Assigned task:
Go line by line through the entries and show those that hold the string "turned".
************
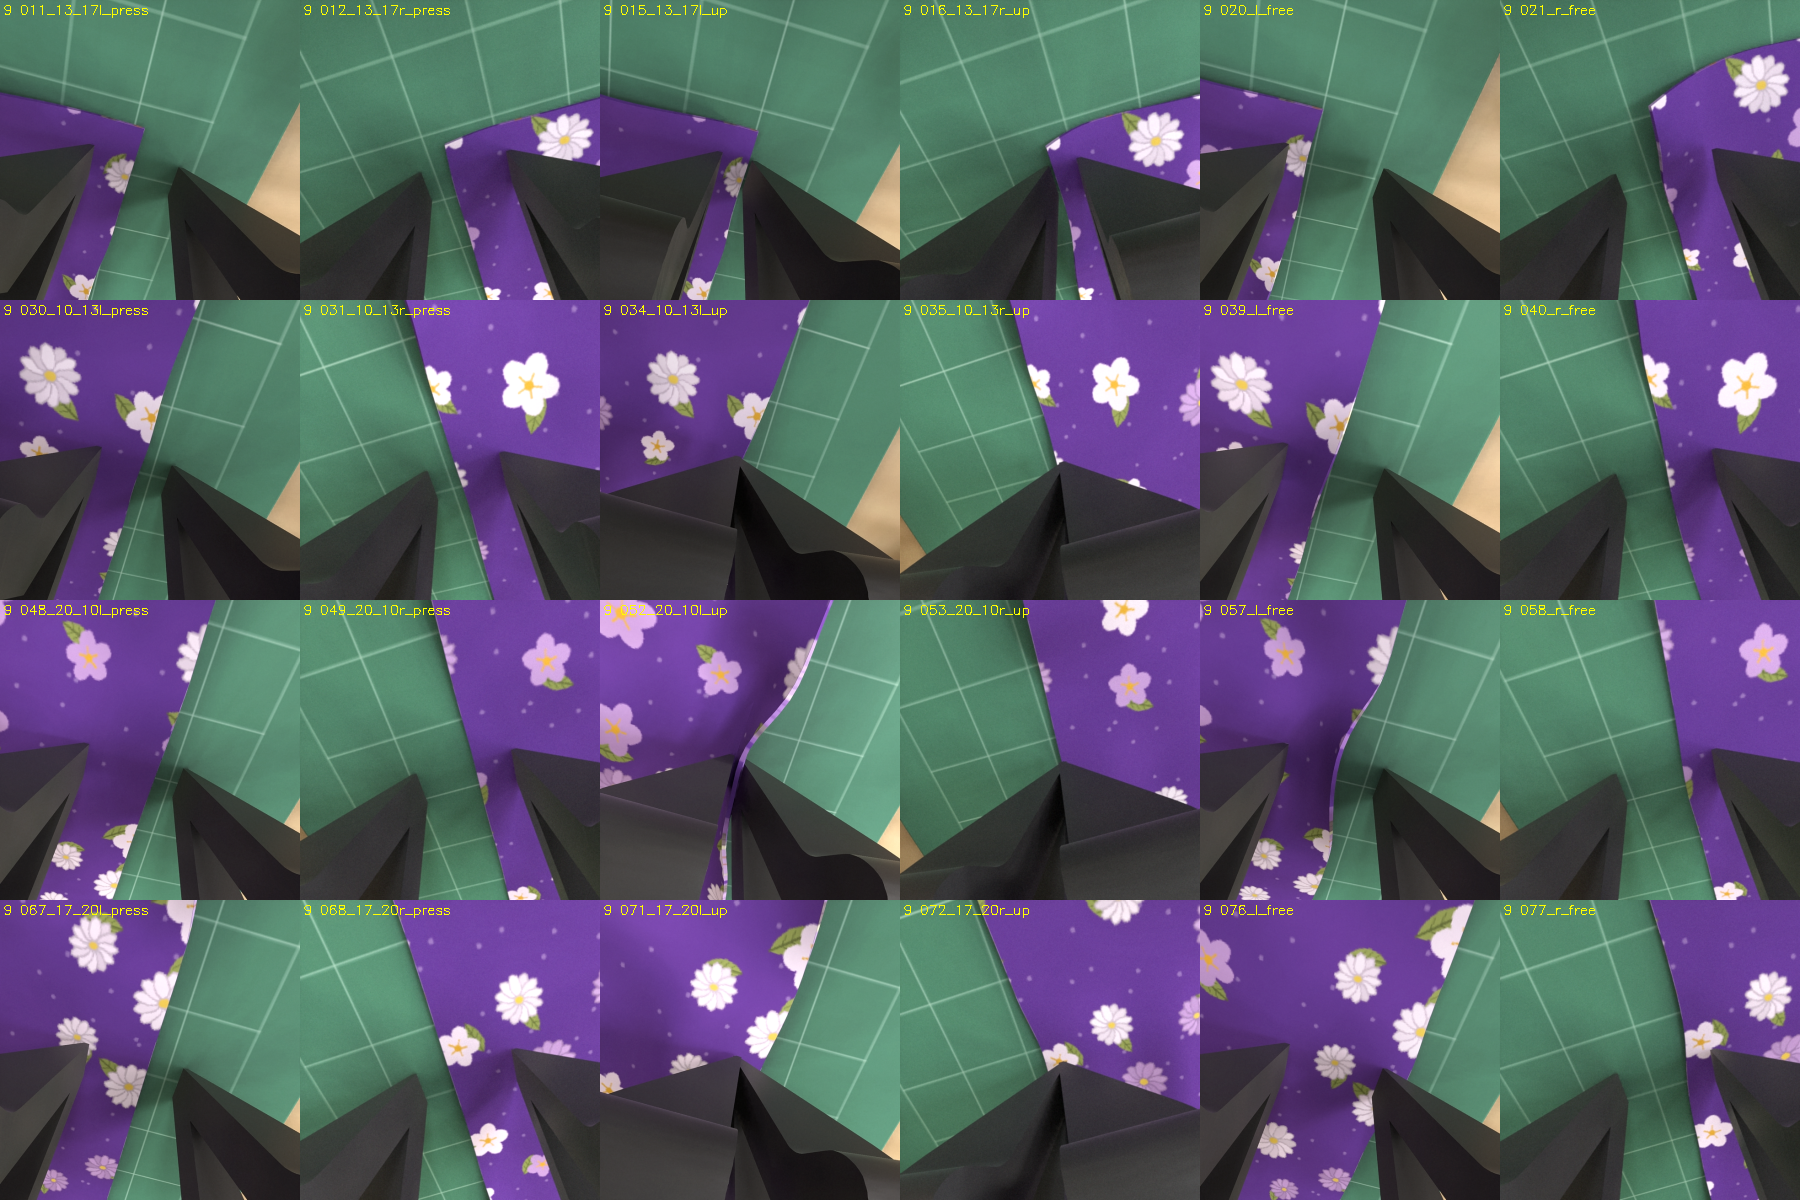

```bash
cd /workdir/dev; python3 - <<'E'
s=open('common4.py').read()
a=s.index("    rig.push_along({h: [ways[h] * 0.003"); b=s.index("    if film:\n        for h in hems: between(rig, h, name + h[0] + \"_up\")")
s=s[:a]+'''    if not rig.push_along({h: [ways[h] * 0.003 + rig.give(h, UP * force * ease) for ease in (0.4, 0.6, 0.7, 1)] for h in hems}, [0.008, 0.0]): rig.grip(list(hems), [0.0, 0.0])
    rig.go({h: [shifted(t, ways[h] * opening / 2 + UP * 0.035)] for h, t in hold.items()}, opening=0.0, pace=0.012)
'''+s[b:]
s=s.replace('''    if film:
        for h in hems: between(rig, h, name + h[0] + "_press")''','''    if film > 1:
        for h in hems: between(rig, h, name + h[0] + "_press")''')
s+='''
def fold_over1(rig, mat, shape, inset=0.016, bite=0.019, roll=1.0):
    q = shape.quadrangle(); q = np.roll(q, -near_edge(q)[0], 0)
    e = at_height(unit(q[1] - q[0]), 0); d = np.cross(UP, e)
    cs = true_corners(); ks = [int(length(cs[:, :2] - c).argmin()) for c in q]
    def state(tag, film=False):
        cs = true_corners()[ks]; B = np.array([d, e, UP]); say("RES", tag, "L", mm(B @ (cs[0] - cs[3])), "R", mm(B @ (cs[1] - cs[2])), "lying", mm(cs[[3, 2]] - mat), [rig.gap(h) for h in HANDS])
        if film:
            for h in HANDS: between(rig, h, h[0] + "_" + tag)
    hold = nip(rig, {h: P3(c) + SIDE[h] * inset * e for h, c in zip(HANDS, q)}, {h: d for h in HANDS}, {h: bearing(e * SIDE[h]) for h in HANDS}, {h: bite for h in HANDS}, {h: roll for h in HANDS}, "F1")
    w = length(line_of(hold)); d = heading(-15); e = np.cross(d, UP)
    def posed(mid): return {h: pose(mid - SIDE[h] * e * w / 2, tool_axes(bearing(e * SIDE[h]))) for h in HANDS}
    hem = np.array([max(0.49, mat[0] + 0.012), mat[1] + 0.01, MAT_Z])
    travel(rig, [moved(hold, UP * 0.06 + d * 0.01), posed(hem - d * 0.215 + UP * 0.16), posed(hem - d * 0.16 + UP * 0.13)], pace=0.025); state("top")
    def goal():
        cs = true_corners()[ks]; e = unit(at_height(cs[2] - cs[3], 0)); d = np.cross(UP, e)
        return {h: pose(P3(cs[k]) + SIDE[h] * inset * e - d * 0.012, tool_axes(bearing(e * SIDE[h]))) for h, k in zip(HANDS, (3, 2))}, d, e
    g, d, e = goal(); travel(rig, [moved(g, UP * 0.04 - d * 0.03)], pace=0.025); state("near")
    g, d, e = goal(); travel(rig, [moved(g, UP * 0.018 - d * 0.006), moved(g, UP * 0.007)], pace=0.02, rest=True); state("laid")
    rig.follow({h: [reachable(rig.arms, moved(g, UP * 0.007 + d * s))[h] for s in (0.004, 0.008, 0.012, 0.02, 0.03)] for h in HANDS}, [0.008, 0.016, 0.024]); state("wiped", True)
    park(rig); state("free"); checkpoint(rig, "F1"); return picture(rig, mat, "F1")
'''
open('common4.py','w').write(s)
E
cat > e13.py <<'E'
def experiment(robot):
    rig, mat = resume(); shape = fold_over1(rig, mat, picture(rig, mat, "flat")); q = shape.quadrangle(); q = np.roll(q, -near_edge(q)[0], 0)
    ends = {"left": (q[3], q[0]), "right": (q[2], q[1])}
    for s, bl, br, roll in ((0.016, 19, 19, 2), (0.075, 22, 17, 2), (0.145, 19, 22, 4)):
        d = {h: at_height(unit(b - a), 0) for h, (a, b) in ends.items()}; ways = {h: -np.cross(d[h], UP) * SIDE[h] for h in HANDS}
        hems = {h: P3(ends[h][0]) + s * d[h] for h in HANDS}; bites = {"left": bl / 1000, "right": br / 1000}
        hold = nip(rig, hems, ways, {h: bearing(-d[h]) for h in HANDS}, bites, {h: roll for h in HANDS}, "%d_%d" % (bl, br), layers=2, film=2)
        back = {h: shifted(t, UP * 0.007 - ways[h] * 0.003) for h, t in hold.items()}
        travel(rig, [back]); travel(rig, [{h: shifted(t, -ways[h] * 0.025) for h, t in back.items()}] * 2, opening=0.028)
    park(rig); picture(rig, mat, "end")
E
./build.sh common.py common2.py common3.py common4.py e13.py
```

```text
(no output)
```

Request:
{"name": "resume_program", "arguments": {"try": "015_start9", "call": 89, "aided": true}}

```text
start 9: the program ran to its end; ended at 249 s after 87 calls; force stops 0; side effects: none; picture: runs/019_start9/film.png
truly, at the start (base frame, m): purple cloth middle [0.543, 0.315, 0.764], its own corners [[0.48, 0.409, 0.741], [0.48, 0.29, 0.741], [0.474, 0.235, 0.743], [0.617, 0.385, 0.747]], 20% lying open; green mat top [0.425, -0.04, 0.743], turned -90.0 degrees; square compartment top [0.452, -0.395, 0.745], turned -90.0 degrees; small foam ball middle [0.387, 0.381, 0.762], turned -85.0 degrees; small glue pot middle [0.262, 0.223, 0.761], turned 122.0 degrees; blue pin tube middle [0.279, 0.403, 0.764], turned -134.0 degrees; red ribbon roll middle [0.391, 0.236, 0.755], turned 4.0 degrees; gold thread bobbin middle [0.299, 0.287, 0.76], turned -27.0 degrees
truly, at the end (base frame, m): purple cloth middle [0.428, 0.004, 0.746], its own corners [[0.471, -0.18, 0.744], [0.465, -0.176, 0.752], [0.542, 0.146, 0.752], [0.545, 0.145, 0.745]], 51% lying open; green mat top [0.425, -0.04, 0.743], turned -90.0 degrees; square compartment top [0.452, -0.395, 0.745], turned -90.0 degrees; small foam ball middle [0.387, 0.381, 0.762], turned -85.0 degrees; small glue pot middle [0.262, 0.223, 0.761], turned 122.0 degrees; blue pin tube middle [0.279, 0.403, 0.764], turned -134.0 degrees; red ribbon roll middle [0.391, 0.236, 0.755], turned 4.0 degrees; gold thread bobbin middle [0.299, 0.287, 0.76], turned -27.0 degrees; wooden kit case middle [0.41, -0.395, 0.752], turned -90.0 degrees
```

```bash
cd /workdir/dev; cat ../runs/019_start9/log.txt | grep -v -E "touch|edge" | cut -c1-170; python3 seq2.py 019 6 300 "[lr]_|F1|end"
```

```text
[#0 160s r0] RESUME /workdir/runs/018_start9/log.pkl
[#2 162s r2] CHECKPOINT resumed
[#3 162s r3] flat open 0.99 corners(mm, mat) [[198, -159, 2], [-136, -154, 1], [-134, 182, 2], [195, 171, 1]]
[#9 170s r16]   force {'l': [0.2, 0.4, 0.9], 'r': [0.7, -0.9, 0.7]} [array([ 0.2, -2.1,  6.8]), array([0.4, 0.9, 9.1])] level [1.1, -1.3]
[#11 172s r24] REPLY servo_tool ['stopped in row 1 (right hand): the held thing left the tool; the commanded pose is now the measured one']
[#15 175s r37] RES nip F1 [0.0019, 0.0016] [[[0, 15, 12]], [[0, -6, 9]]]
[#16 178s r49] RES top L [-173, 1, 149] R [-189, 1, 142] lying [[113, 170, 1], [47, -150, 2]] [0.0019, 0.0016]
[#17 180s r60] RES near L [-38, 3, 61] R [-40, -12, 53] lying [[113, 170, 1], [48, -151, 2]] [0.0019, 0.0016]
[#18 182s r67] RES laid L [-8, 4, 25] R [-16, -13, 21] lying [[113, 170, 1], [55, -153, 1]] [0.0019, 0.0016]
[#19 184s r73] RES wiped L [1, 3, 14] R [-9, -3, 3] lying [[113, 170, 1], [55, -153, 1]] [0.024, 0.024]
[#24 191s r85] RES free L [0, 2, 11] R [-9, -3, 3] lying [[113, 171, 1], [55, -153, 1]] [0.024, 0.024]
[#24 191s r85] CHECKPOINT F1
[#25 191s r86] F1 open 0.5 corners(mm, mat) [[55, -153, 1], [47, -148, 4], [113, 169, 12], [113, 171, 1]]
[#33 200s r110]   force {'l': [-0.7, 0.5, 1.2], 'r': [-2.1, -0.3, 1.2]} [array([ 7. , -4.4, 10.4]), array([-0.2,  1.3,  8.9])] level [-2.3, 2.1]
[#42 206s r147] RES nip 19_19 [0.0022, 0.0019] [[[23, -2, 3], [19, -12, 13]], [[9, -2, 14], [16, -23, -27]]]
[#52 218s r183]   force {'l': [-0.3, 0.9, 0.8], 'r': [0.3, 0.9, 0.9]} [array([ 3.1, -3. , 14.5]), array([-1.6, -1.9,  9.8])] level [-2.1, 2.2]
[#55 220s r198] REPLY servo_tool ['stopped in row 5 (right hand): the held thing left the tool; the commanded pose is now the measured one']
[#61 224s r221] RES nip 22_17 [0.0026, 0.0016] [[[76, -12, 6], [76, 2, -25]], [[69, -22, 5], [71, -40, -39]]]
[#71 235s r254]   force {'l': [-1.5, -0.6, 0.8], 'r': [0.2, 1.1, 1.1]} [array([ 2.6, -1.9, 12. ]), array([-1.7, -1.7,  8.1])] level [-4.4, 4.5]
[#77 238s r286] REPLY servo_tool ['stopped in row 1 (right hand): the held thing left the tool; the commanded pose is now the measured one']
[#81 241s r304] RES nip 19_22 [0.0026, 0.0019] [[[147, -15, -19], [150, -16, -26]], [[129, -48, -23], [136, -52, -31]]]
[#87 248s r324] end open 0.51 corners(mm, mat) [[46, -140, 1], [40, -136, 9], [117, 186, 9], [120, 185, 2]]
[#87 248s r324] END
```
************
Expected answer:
truly, at the start (base frame, m): purple cloth middle [0.543, 0.315, 0.764], its own corners [[0.48, 0.409, 0.741], [0.48, 0.29, 0.741], [0.474, 0.235, 0.743], [0.617, 0.385, 0.747]], 20% lying open; green mat top [0.425, -0.04, 0.743], turned -90.0 degrees; square compartment top [0.452, -0.395, 0.745], turned -90.0 degrees; small foam ball middle [0.387, 0.381, 0.762], turned -85.0 degrees; small glue pot middle [0.262, 0.223, 0.761], turned 122.0 degrees; blue pin tube middle [0.279, 0.403, 0.764], turned -134.0 degrees; red ribbon roll middle [0.391, 0.236, 0.755], turned 4.0 degrees; gold thread bobbin middle [0.299, 0.287, 0.76], turned -27.0 degrees
truly, at the end (base frame, m): purple cloth middle [0.428, 0.004, 0.746], its own corners [[0.471, -0.18, 0.744], [0.465, -0.176, 0.752], [0.542, 0.146, 0.752], [0.545, 0.145, 0.745]], 51% lying open; green mat top [0.425, -0.04, 0.743], turned -90.0 degrees; square compartment top [0.452, -0.395, 0.745], turned -90.0 degrees; small foam ball middle [0.387, 0.381, 0.762], turned -85.0 degrees; small glue pot middle [0.262, 0.223, 0.761], turned 122.0 degrees; blue pin tube middle [0.279, 0.403, 0.764], turned -134.0 degrees; red ribbon roll middle [0.391, 0.236, 0.755], turned 4.0 degrees; gold thread bobbin middle [0.299, 0.287, 0.76], turned -27.0 degrees; wooden kit case middle [0.41, -0.395, 0.752], turned -90.0 degrees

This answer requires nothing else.